Our society is constantly in the midst of various debates involving the use of public policy to preserve, strengthen, and encourage the tradition of the insitution of marriage, particularly in the name of perpetutating marriage as the basis of the familial environment. Included within this debate are the controversies over the legality of same-sex marriage, adoption policies for same-sex couples, the role of the government in mandating marriage, and countless other issues.
Policy-makers continually cite as the basis for the value of marriage, that married people lead longer, healthier, happier lives--and most importantly provide the most stable environment for developing a family, particularly when it comes to childrearing.
But too many inconsistencies arise when considering this claim in the context of policies as they actually, currently exist.
It is no longer the case that marriage and childrearing necessarily go hand in hand. Marriage means something different in society now than it did in the past, and married couples do not necessarily have children in mind when they form their own eternal union--yet they can still benefit from the rights associated with marriage for the alleged purpose of strengthening childrearing environments. So to say that rights are associated with marriage to indirectly benefit children is misleading, especially while trivializing any other childrearing institution in comparison.

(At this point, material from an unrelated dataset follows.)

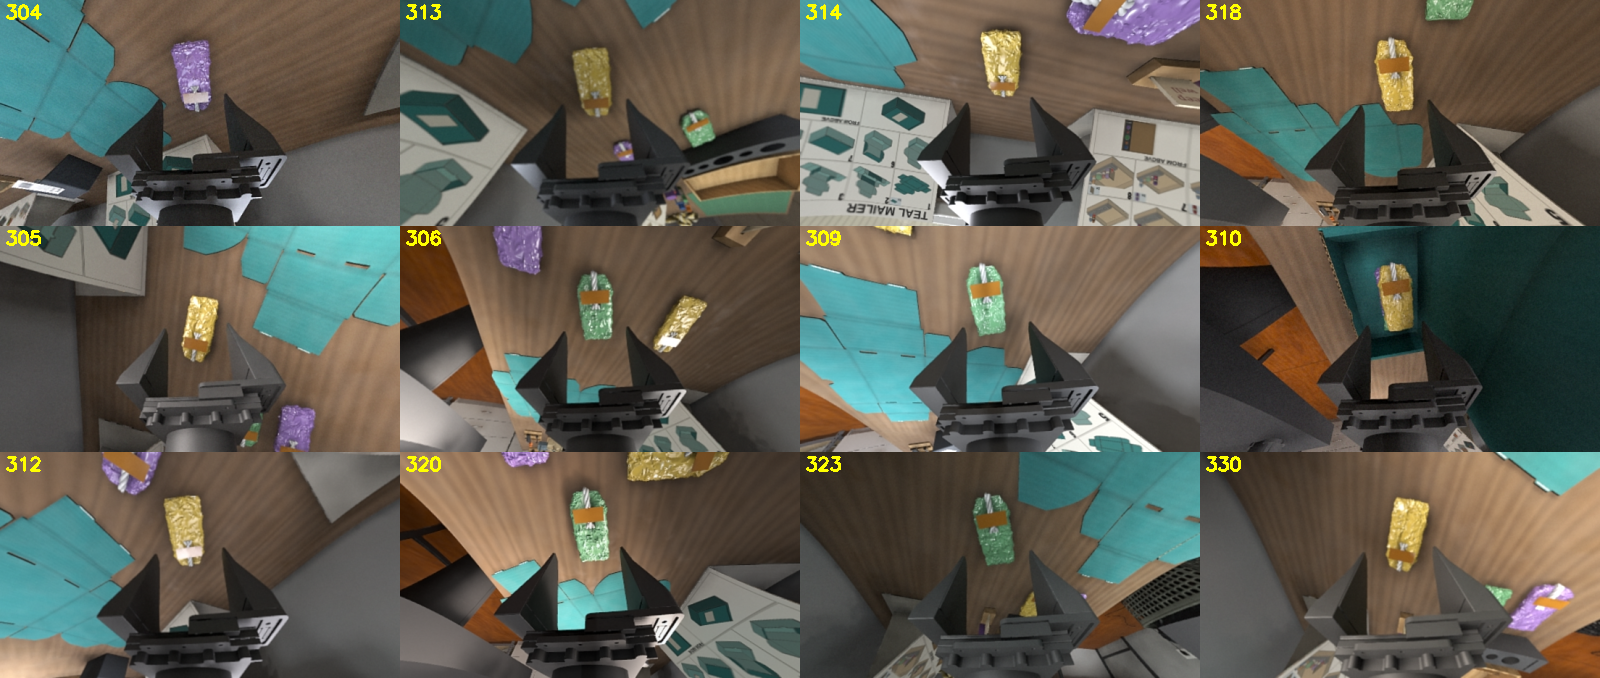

Currently, legally recognized marriages only include unions between a man and a woman. But there are many other circumstances (such as single-parent homes, cohabitors, same-sex couples, and even polyamorous relationships) under which children are raised, and further disadvantaging those institutions is not going to eliminate them from our society but only further hinder the maximally successful development of the children of those families. If the primary concern really is the good of the developing children in our society, if the government believes children are already at some disadvantage by being raised in non-married homes, then they would not further deprive them of rights and benefits that would only aid their upbringing. They would instead adapt policies to benefit these alternative circumstances.
This observation and (consideration) brings me to the conclusion that many of these motivations and policies are based on a prejudices and bias that marriage is really the most conducive situation for childrearing, when this really may not be the case.
IF this is the case, the government should focus on strengthening the possibilities that the alternatives offer, so that they may offer the same success as that which we associate with our "traditional" sense of marriage.
The government cannot enforce policy solely on wishful thinking, but needs to actually consider the reality of the situation at hand. It needs to get away from the obsession with marriage--which may not even necessarily be most conducive for family anyway. It's not nearly as much about pragmaticism as it was in the past as it is about love and personal fulfillment at this point--and the law cant dictate that. The law still speaks to something that's past, and the wellbeing of society should not be jeopardized simply because of the government's bias toward a faltering institution.